Republican Brad Raffensperger wins runoff for Georgia secretary of state
The Republican Brad Raffensperger won a runoff election late on Tuesday to become Georgia’s secretary of state – taking charge of the election system in a state roiled by accusations of voter suppression.
The Republican state lawmaker from suburban Atlanta defeated the former Democratic congressman John Barrow to become Georgia’s top elections official, the office vacated by Governor-elect Brian Kemp.
Raffensperger’s runoff win comes after a contentious governor’s race where Kemp defeated Democrat Stacey Abrams in the midterm elections.
Abrams, who accused her opponent Kemp of using his government office to suppress votes and benefit his own gubernatorial campaign, finally acknowledged defeat in the close race more than a week after the election. But she also announced a federal lawsuit over mismanagement of the voting process. Kemp denied wrongdoing.
At his victory party late on Tuesday, Raffensperger told supporters he would faithfully carry out elections in Georgia.
“I’m going to make sure that elections are clean, fair and accurate,” he said. “And that’s the No 1 priority as your next secretary of state.”
Barrow did not concede. “We need to make sure that every voice is heard,” he said, adding he would wait for remaining ballots to be counted.
In the 6 November general election, neither candidate for secretary of state got a majority of the vote in a three-way race, triggering a runoff. Raffensperger had finished just ahead of Barrow.
The runoff race continued the voter suppression fight, with the candidates debating Georgia’s strict “exact match” policy for confirming voters’ identities and reports that the state’s ageing electronic voting system was vulnerable to hackers.
Both Raffensperger and Barrow promised to replace Georgia’s voting machines with a system that produces paper records that could be used to audit elections if needed.

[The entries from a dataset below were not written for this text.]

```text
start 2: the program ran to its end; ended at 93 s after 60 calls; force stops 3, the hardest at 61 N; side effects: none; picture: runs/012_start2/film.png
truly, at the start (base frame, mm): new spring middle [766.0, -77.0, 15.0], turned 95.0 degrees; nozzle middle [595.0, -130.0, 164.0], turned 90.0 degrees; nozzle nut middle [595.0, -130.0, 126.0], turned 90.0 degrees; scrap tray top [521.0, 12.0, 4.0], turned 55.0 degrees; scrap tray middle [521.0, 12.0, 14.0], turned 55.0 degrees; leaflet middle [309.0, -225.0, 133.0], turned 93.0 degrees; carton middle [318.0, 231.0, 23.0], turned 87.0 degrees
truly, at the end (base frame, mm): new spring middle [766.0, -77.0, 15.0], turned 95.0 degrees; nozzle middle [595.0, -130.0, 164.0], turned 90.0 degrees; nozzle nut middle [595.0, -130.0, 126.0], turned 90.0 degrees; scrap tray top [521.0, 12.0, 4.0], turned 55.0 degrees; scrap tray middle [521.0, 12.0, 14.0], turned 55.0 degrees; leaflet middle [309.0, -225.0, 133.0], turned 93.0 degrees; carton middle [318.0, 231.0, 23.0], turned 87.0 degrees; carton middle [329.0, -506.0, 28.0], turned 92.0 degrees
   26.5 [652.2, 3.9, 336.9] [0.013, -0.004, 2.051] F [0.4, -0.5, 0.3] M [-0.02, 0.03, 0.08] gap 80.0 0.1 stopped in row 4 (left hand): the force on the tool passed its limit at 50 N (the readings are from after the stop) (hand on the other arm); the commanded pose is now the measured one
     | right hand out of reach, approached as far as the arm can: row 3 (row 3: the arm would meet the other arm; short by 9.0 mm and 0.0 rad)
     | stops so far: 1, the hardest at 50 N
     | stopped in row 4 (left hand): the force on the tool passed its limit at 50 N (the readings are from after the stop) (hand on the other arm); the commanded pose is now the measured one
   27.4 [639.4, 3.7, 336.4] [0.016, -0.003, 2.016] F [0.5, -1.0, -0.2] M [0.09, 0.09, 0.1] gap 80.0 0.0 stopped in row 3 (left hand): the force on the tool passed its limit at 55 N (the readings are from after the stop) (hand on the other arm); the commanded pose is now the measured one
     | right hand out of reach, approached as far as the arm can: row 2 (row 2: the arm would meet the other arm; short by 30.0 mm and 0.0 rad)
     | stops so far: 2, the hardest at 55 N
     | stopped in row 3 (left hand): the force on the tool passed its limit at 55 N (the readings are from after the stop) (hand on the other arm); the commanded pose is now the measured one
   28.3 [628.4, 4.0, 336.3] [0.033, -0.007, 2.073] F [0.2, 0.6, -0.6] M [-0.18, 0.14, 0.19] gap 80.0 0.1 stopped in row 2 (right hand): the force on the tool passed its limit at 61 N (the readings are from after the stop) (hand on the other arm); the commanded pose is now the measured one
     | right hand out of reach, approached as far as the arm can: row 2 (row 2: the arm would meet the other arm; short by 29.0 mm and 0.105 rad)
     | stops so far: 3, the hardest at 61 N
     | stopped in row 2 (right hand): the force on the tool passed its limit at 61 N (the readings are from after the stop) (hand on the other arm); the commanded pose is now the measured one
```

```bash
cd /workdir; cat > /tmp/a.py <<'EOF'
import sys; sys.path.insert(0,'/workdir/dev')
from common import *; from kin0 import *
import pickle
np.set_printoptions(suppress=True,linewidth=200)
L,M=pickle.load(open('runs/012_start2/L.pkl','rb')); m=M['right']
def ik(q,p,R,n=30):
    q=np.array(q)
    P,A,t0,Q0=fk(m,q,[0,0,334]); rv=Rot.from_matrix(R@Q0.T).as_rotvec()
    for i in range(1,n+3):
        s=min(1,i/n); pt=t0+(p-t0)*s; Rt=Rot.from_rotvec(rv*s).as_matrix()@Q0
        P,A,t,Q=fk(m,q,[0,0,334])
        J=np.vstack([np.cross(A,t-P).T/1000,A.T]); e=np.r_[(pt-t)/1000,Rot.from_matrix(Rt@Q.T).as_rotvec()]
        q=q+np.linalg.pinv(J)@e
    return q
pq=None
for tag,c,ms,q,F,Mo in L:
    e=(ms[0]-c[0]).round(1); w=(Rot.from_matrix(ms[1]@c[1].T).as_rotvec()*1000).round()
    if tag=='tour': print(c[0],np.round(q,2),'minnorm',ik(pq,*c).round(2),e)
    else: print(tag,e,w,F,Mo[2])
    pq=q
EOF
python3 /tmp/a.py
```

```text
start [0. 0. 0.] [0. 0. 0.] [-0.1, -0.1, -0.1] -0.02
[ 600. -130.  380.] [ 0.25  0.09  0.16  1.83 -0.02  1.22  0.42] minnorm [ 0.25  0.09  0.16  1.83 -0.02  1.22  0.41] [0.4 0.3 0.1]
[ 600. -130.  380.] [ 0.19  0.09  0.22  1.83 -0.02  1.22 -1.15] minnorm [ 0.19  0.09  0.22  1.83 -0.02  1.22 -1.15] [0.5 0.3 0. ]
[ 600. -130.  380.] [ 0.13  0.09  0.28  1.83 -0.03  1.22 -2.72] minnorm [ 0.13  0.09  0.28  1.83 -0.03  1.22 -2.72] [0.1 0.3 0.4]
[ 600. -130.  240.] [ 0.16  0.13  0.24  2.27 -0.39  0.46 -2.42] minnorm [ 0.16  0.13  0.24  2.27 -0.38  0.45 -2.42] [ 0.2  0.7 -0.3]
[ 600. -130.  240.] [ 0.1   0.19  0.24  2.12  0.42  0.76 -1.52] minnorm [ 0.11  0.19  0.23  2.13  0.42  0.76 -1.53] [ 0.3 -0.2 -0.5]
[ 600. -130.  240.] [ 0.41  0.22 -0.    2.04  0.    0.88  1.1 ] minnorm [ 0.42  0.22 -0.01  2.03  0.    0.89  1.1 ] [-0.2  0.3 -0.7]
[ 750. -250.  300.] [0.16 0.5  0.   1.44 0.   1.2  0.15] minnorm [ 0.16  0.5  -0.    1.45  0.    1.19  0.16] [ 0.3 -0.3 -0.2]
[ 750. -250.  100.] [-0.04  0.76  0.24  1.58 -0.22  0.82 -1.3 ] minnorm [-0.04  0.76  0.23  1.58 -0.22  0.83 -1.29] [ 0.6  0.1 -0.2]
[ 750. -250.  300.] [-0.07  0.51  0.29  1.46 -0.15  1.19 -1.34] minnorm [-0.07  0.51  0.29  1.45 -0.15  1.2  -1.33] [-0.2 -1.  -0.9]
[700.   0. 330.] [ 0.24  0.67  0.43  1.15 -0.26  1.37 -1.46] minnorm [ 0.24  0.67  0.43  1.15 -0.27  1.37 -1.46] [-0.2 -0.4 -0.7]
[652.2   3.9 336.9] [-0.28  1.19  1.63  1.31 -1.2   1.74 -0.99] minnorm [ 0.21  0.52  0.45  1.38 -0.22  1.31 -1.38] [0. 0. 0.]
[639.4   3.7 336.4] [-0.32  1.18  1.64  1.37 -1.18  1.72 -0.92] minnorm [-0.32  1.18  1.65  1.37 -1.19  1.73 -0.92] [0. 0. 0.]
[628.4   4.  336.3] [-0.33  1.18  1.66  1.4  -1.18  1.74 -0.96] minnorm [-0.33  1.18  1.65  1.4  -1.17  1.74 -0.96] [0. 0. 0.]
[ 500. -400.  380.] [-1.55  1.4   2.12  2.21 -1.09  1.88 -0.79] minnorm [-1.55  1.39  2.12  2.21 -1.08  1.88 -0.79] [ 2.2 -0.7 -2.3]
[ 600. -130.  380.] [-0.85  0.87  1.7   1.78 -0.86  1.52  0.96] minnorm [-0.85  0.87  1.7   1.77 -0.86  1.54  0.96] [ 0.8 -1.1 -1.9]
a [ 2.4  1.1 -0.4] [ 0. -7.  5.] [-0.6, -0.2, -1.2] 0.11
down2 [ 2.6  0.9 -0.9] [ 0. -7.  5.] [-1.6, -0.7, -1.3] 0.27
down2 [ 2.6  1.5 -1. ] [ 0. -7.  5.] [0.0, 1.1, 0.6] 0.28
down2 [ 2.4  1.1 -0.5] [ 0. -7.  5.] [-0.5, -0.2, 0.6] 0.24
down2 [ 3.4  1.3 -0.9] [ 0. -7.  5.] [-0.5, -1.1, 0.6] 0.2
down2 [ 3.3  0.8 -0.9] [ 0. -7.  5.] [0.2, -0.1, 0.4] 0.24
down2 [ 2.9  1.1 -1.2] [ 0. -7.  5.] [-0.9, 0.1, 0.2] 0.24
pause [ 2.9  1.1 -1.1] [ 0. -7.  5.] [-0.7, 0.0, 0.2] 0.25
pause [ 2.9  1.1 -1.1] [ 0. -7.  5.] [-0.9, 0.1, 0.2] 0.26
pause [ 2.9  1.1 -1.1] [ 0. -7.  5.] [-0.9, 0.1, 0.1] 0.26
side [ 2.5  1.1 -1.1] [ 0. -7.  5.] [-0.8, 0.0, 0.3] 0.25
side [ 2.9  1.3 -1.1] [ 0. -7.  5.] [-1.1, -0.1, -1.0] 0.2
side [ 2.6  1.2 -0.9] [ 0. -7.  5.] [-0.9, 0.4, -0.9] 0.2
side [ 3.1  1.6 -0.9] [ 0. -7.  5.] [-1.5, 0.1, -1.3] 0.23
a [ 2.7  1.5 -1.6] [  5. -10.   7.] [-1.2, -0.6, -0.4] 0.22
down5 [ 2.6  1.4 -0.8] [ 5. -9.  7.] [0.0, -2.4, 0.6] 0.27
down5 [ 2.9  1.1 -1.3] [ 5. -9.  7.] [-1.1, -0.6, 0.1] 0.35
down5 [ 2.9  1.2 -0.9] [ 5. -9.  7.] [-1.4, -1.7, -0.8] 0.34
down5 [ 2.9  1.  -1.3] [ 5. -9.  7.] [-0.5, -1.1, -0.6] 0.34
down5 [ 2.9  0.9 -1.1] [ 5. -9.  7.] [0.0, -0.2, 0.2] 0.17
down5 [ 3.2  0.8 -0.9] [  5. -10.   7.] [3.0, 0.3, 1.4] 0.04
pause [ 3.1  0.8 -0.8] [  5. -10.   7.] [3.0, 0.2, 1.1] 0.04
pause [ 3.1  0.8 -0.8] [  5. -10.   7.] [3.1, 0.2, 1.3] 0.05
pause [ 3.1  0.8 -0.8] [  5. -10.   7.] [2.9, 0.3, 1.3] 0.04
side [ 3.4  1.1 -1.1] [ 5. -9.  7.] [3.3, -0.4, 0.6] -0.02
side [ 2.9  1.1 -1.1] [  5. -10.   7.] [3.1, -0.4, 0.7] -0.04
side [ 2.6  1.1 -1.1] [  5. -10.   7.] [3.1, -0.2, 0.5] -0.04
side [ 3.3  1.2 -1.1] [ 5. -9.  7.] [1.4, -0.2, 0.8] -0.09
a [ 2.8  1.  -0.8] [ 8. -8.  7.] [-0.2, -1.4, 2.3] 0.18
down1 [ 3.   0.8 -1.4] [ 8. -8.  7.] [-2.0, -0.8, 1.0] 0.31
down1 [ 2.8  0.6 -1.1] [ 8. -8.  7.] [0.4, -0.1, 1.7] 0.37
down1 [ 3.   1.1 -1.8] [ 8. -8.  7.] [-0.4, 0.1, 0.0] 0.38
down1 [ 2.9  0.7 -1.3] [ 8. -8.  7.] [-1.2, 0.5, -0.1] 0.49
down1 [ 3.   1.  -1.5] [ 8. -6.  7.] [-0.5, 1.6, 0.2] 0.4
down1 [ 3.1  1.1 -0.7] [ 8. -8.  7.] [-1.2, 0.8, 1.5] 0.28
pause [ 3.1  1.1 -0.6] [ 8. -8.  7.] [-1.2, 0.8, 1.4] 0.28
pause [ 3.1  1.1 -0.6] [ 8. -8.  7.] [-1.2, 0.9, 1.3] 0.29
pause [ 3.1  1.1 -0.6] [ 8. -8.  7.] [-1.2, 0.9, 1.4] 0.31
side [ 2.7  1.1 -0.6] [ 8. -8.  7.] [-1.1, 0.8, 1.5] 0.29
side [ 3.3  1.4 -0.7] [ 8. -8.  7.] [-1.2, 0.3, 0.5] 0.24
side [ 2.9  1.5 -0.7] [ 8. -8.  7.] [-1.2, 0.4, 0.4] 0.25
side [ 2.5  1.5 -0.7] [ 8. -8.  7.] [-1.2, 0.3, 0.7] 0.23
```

Meanwhile, Raffensperger pledged to continue Kemp’s controversial practices of strictly enforcing voter ID laws and pruning registration rolls of inactive voters in a stated bid to prevent voting fraud – while Barrow said Georgia needed to make it less difficult to cast ballots.
The exact match policy, specifying a match even down to an apostrophe or hyphen between their ID and voter registration records, resulted in 53,000 people who attempted to register to vote – 70% of them black – having their registrations put on hold.
Donald Trump endorsed Raffensperger with a tweet calling the Republican “tough on Crime and Borders”.